Génération charnière

Ariane Krol
14 mars 2014
Cette article fût publiée par La Presse.
 

Les jeunes travailleurs ont-ils la vie plus dure que les baby-boomers? Le magazine L'actualité et l'Institut Broadbent tentent ces jours-ci de répondre, chacun à leur manière, à cette question plus complexe qu'elle n'en a l'air.

Le marché de l'emploi n'est pas tendre envers les jeunes. À 13,9%, le taux de chômage des Québécois de 15 à 24 ans est presque deux fois plus élevé que celui de l'ensemble de la population active (7,8%). Même des diplômés universitaires ont du mal à se placer.

La situation des jeunes travailleurs n'est pas de tout repos non plus. Souvent plus endettés que leurs parents ne l'étaient à leur âge, ils regardent les prix de l'immobilier en se demandant s'ils auront un jour les moyens d'acheter.

Et pourtant... Le niveau de vie des Québécois de 25-34 ans est meilleur que celui dont jouissaient les baby-boomers à la même période de leur vie, conclut L'actualité après avoir compilé 27 indicateurs de l'équité intergénérationnelle.

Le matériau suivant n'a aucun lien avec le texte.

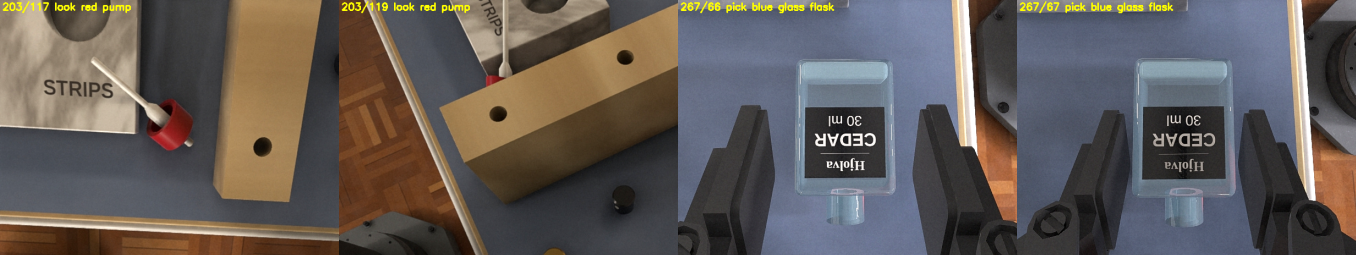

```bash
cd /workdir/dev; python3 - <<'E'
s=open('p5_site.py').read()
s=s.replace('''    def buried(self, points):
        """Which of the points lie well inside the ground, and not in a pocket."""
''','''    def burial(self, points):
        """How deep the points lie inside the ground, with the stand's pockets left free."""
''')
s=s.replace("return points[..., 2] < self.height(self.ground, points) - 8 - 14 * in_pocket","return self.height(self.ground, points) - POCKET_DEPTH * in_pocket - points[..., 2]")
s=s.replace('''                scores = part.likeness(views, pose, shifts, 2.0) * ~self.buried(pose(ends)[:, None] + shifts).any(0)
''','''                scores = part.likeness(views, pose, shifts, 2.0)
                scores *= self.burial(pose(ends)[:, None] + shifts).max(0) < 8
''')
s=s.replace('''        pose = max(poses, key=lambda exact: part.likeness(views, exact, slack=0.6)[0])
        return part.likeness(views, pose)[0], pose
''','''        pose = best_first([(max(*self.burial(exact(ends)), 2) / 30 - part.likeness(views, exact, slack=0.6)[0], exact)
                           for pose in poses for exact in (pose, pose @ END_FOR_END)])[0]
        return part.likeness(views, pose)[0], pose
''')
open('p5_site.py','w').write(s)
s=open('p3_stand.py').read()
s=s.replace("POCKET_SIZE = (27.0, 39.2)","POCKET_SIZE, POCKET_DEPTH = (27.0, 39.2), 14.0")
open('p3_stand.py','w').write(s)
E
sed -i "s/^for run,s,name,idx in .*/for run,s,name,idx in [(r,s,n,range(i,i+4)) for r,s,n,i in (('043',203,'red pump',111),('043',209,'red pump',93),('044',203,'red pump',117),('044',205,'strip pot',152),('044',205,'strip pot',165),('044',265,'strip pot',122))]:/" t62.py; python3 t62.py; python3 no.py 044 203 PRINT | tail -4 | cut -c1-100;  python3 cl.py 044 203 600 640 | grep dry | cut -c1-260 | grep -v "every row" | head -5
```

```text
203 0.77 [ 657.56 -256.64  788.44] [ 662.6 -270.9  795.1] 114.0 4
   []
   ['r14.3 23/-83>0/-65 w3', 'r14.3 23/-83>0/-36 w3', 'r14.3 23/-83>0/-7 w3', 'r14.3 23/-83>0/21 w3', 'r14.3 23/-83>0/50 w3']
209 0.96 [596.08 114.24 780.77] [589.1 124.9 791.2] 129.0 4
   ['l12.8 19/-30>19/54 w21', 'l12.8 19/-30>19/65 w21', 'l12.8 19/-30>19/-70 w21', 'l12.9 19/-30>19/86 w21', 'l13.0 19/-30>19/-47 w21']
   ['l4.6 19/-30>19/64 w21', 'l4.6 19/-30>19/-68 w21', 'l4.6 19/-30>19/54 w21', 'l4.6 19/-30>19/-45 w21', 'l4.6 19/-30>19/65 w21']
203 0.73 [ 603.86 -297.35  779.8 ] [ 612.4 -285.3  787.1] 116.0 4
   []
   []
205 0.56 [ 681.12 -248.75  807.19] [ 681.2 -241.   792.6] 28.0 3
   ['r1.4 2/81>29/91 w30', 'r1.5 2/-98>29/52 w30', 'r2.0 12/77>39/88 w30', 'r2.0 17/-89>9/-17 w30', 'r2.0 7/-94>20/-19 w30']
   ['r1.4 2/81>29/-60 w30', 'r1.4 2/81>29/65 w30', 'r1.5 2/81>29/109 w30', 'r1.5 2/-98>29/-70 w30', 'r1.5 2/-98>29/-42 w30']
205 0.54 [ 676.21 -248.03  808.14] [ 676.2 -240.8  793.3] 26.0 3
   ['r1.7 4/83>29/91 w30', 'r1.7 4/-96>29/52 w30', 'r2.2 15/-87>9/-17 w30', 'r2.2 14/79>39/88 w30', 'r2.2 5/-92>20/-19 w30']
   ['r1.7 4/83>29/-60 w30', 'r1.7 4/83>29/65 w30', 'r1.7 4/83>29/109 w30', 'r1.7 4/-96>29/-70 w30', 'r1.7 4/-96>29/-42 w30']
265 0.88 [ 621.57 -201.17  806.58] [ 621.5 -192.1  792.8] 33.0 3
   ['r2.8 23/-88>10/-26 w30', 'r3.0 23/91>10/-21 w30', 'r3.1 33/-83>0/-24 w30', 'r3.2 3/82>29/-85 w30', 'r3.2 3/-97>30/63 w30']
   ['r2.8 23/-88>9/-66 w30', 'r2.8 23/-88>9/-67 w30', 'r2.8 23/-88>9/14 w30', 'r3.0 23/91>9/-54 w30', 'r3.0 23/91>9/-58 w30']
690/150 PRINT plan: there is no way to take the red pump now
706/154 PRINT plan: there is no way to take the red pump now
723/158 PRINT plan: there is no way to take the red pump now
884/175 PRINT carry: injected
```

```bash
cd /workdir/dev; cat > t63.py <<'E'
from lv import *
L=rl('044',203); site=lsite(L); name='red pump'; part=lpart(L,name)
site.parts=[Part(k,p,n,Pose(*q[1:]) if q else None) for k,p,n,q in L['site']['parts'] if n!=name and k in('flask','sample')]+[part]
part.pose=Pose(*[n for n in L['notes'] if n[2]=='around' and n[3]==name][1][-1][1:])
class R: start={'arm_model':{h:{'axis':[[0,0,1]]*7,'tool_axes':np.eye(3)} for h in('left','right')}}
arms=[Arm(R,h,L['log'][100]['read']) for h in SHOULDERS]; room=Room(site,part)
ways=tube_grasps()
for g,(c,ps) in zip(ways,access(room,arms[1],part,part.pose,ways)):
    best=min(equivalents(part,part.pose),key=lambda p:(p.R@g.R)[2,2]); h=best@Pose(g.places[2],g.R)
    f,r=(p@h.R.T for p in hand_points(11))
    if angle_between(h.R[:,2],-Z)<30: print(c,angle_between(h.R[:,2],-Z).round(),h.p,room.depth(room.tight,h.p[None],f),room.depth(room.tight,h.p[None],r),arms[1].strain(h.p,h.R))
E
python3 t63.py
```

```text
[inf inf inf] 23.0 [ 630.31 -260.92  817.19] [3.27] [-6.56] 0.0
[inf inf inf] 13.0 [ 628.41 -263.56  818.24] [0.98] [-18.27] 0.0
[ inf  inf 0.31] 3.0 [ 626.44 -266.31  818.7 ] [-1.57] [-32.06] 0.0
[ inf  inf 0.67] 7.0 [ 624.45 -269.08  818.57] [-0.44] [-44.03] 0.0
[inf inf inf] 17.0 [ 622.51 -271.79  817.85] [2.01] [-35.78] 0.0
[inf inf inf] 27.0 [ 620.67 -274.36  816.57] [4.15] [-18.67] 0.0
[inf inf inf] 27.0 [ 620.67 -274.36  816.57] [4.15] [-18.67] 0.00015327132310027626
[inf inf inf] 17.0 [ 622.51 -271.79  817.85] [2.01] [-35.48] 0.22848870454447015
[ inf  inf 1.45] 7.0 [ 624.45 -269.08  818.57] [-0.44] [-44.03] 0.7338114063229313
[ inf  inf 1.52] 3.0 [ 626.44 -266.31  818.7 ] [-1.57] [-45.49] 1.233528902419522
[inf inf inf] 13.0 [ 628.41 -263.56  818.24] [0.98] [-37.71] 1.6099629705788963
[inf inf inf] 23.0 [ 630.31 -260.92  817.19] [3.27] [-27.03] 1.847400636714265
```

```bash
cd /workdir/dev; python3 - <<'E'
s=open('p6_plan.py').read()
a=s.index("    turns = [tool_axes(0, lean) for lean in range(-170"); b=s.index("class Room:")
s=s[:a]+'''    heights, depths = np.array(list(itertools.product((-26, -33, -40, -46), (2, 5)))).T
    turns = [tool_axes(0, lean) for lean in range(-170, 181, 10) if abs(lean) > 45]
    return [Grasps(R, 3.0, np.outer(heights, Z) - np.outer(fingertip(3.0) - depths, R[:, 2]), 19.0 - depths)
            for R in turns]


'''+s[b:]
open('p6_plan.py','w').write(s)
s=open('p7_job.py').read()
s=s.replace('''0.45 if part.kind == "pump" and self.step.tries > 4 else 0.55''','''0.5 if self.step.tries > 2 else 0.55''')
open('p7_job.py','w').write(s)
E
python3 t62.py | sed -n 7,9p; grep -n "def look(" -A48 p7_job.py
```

Oui, la dette publique nette par habitant s'est alourdie dans la province. Et le ratio entre le prix moyen des maisons et le revenu médian après impôt se dégrade. Mais les jeunes parents ont accès à des services de garde beaucoup moins chers que ce qu'ont payé les baby-boomers. Et ce, alors que leur revenu médian après impôt s'est amélioré, tout comme l'équité salariale... entre autres. 

On n'est donc pas si étonné de voir que les jeunes sondés pour l'Institut Broadbent dans l'ensemble du Canada se montrent plus optimistes que leurs parents. Près de la moitié (49%) des baby-boomers pensent que les débouchés économiques seront moins intéressants pour la génération Y qu'ils ne l'ont été pour eux, alors que seulement le tiers (34%) des participants de 20 à 33 ans partagent ce point de vue. Et même si ces derniers s'attendent à avoir moins d'emplois permanents et plus de contrats que leurs parents au cours de leur carrière, leur capacité à payer assez d'impôts pour soutenir les programmes sociaux les inquiète beaucoup moins.

Insouciance de la jeunesse? Permettez-nous d'en douter. Seulement 16% des jeunes Canadiens croient qu'ils verront l'écart entre les riches et les pauvres diminuer de leur vivant, alors que 60% pensent qu'il s'élargira. La mode n'est pas aux lunettes roses au Québec non plus. Le taux de dépression majeure a augmenté chez les 20-33 ans, et la satisfaction générale à l'égard de la vie a reculé, montrent les indices de L'actualité.

Le portrait, évidemment, est partiel. On parle ici de questions pour lesquelles on dispose de données mesurables, ou d'opinions mesurées récemment. Il y en a bien d'autres. Du financement des retraites à la répartition des fonds publics en passant par le remboursement de la dette, les intérêts des boomers et des générations qui les suivent risquent de s'opposer sur bien des sujets au cours des prochaines années.